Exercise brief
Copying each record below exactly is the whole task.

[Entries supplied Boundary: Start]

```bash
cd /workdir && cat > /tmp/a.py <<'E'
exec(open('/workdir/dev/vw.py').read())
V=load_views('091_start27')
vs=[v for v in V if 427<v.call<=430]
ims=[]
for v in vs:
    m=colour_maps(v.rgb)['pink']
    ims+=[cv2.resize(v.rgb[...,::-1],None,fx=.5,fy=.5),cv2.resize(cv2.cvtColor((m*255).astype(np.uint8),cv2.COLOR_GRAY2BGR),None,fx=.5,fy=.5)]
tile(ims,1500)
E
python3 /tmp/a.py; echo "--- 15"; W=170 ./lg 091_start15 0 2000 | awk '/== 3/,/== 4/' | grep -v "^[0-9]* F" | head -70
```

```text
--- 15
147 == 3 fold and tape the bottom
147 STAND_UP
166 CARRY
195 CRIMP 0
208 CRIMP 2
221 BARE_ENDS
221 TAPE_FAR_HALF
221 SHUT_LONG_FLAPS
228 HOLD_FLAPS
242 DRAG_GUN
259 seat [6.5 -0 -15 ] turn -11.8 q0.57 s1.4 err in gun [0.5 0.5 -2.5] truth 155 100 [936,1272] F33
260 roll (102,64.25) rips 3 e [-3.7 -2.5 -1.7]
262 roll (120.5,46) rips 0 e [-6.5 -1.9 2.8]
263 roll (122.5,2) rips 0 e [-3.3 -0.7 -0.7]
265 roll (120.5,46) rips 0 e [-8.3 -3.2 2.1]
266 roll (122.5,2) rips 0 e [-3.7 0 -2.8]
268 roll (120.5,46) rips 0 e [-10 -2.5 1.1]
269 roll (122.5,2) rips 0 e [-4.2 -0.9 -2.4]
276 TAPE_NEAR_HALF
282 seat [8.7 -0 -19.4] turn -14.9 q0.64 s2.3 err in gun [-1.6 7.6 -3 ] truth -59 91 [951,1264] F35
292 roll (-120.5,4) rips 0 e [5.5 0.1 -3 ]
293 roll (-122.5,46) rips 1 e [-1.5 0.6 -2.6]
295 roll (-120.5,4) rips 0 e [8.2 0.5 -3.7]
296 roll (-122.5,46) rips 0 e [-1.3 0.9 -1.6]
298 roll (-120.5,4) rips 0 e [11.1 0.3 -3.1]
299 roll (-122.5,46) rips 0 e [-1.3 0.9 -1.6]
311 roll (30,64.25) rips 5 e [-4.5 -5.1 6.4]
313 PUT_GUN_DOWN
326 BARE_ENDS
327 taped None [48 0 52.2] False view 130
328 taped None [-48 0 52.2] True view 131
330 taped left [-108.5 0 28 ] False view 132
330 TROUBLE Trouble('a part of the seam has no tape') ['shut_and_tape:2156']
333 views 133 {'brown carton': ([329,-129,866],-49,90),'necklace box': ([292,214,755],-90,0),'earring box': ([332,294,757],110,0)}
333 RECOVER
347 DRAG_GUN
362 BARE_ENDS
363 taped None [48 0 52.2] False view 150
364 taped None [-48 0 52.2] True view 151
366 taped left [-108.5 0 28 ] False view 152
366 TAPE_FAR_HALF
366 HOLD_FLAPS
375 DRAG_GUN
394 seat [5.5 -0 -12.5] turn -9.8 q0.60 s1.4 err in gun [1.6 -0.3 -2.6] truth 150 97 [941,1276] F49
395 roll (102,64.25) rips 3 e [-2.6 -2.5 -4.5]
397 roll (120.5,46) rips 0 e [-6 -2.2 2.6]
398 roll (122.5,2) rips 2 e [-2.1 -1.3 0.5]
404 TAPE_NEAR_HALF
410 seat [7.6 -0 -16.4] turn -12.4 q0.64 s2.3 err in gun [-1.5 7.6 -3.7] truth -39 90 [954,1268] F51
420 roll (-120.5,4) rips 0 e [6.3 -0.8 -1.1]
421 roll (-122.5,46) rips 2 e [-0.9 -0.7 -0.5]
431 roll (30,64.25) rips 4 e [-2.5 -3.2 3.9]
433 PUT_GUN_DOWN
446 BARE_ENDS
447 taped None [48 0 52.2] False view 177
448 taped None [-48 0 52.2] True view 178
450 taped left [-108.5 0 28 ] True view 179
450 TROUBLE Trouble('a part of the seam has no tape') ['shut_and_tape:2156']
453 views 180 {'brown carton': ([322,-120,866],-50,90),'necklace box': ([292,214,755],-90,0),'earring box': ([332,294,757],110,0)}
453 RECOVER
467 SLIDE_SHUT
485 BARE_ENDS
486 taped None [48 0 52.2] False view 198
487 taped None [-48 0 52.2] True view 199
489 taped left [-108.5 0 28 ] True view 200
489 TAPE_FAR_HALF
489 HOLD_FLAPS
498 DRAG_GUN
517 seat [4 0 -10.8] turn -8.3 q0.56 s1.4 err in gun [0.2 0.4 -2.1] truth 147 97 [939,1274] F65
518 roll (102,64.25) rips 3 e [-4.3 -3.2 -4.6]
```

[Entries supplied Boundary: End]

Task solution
```bash
cd /workdir && cat > /tmp/a.py <<'E'
exec(open('/workdir/dev/vw.py').read())
V=load_views('091_start27')
vs=[v for v in V if 427<v.call<=430]
ims=[]
for v in vs:
    m=colour_maps(v.rgb)['pink']
    ims+=[cv2.resize(v.rgb[...,::-1],None,fx=.5,fy=.5),cv2.resize(cv2.cvtColor((m*255).astype(np.uint8),cv2.COLOR_GRAY2BGR),None,fx=.5,fy=.5)]
tile(ims,1500)
E
python3 /tmp/a.py; echo "--- 15"; W=170 ./lg 091_start15 0 2000 | awk '/== 3/,/== 4/' | grep -v "^[0-9]* F" | head -70
```

```text
--- 15
147 == 3 fold and tape the bottom
147 STAND_UP
166 CARRY
195 CRIMP 0
208 CRIMP 2
221 BARE_ENDS
221 TAPE_FAR_HALF
221 SHUT_LONG_FLAPS
228 HOLD_FLAPS
242 DRAG_GUN
259 seat [6.5 -0 -15 ] turn -11.8 q0.57 s1.4 err in gun [0.5 0.5 -2.5] truth 155 100 [936,1272] F33
260 roll (102,64.25) rips 3 e [-3.7 -2.5 -1.7]
262 roll (120.5,46) rips 0 e [-6.5 -1.9 2.8]
263 roll (122.5,2) rips 0 e [-3.3 -0.7 -0.7]
265 roll (120.5,46) rips 0 e [-8.3 -3.2 2.1]
266 roll (122.5,2) rips 0 e [-3.7 0 -2.8]
268 roll (120.5,46) rips 0 e [-10 -2.5 1.1]
269 roll (122.5,2) rips 0 e [-4.2 -0.9 -2.4]
276 TAPE_NEAR_HALF
282 seat [8.7 -0 -19.4] turn -14.9 q0.64 s2.3 err in gun [-1.6 7.6 -3 ] truth -59 91 [951,1264] F35
292 roll (-120.5,4) rips 0 e [5.5 0.1 -3 ]
293 roll (-122.5,46) rips 1 e [-1.5 0.6 -2.6]
295 roll (-120.5,4) rips 0 e [8.2 0.5 -3.7]
296 roll (-122.5,46) rips 0 e [-1.3 0.9 -1.6]
298 roll (-120.5,4) rips 0 e [11.1 0.3 -3.1]
299 roll (-122.5,46) rips 0 e [-1.3 0.9 -1.6]
311 roll (30,64.25) rips 5 e [-4.5 -5.1 6.4]
313 PUT_GUN_DOWN
326 BARE_ENDS
327 taped None [48 0 52.2] False view 130
328 taped None [-48 0 52.2] True view 131
330 taped left [-108.5 0 28 ] False view 132
330 TROUBLE Trouble('a part of the seam has no tape') ['shut_and_tape:2156']
333 views 133 {'brown carton': ([329,-129,866],-49,90),'necklace box': ([292,214,755],-90,0),'earring box': ([332,294,757],110,0)}
333 RECOVER
347 DRAG_GUN
362 BARE_ENDS
363 taped None [48 0 52.2] False view 150
364 taped None [-48 0 52.2] True view 151
366 taped left [-108.5 0 28 ] False view 152
366 TAPE_FAR_HALF
366 HOLD_FLAPS
375 DRAG_GUN
394 seat [5.5 -0 -12.5] turn -9.8 q0.60 s1.4 err in gun [1.6 -0.3 -2.6] truth 150 97 [941,1276] F49
395 roll (102,64.25) rips 3 e [-2.6 -2.5 -4.5]
397 roll (120.5,46) rips 0 e [-6 -2.2 2.6]
398 roll (122.5,2) rips 2 e [-2.1 -1.3 0.5]
404 TAPE_NEAR_HALF
410 seat [7.6 -0 -16.4] turn -12.4 q0.64 s2.3 err in gun [-1.5 7.6 -3.7] truth -39 90 [954,1268] F51
420 roll (-120.5,4) rips 0 e [6.3 -0.8 -1.1]
421 roll (-122.5,46) rips 2 e [-0.9 -0.7 -0.5]
431 roll (30,64.25) rips 4 e [-2.5 -3.2 3.9]
433 PUT_GUN_DOWN
446 BARE_ENDS
447 taped None [48 0 52.2] False view 177
448 taped None [-48 0 52.2] True view 178
450 taped left [-108.5 0 28 ] True view 179
450 TROUBLE Trouble('a part of the seam has no tape') ['shut_and_tape:2156']
453 views 180 {'brown carton': ([322,-120,866],-50,90),'necklace box': ([292,214,755],-90,0),'earring box': ([332,294,757],110,0)}
453 RECOVER
467 SLIDE_SHUT
485 BARE_ENDS
486 taped None [48 0 52.2] False view 198
487 taped None [-48 0 52.2] True view 199
489 taped left [-108.5 0 28 ] True view 200
489 TAPE_FAR_HALF
489 HOLD_FLAPS
498 DRAG_GUN
517 seat [4 0 -10.8] turn -8.3 q0.56 s1.4 err in gun [0.2 0.4 -2.1] truth 147 97 [939,1274] F65
518 roll (102,64.25) rips 3 e [-4.3 -3.2 -4.6]
```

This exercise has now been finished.